By way of amplification, Aruwa argued that the Petitioners made a mistake by joining the 3rd Respondent (Buni) noting that if it were to be in those days, the petition would have been dismissed without calling any witnesses.

He drew the Tribunal’s attention to the constitutional provision in Section 308 of the Constitution of the Federal Republic of Nigeria 1999 that no court process should be issued against any sitting governor by virtue of the immunity enjoyed

Aruwa concluded his argument by saying that “the Petitioners must pay the cost before they have the right of appeal.”

Counsel to the 4th Respondent (INEC), Mr Chris Onwugbonu told the Tribunal that the written address of his client was dated 29th October and filed on 30th October while a reply on point of law was filed on 10th November and filed on the same day upon the receipt of the Petitioners’ written address.
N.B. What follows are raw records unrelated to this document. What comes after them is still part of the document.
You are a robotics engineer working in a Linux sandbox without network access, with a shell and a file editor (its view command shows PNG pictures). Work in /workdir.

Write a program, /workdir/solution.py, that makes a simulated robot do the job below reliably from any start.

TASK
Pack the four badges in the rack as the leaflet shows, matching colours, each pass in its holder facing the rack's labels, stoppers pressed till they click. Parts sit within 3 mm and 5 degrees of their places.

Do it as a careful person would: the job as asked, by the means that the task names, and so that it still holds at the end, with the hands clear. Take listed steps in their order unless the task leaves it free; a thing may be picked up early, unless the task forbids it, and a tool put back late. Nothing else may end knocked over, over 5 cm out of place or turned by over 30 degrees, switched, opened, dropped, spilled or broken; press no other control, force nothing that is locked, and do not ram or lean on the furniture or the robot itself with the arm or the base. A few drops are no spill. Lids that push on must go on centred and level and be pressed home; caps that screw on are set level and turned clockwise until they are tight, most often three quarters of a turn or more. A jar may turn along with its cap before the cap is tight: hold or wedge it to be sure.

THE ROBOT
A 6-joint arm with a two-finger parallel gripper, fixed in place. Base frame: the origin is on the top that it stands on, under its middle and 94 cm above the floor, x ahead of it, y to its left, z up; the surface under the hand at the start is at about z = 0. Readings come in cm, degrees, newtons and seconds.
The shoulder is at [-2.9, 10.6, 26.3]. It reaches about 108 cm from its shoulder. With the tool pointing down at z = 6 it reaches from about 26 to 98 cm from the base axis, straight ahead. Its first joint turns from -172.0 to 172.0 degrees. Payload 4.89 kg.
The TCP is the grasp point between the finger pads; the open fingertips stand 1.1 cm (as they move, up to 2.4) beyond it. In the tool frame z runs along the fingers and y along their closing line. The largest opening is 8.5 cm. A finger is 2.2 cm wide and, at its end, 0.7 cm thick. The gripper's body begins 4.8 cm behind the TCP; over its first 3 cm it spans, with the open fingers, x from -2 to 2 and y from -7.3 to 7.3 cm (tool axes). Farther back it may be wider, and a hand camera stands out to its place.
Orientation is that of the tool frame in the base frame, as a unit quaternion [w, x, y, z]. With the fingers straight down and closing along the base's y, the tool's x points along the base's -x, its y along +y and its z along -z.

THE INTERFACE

In adopting INEC’s written address and reply on point of law, Onwugbonu urged the Tribunal to dismiss the petition with substantial cost.

The Tribunal Chairman, Justice Kpochi, reserved ruling on the application to the day of final judgment on the petition.

The Tribunal Chairman thanked all lawyers, parties and members of the public for their cooperation throughout the trial of the case saying the date of the judgment would be communicated to them in due course.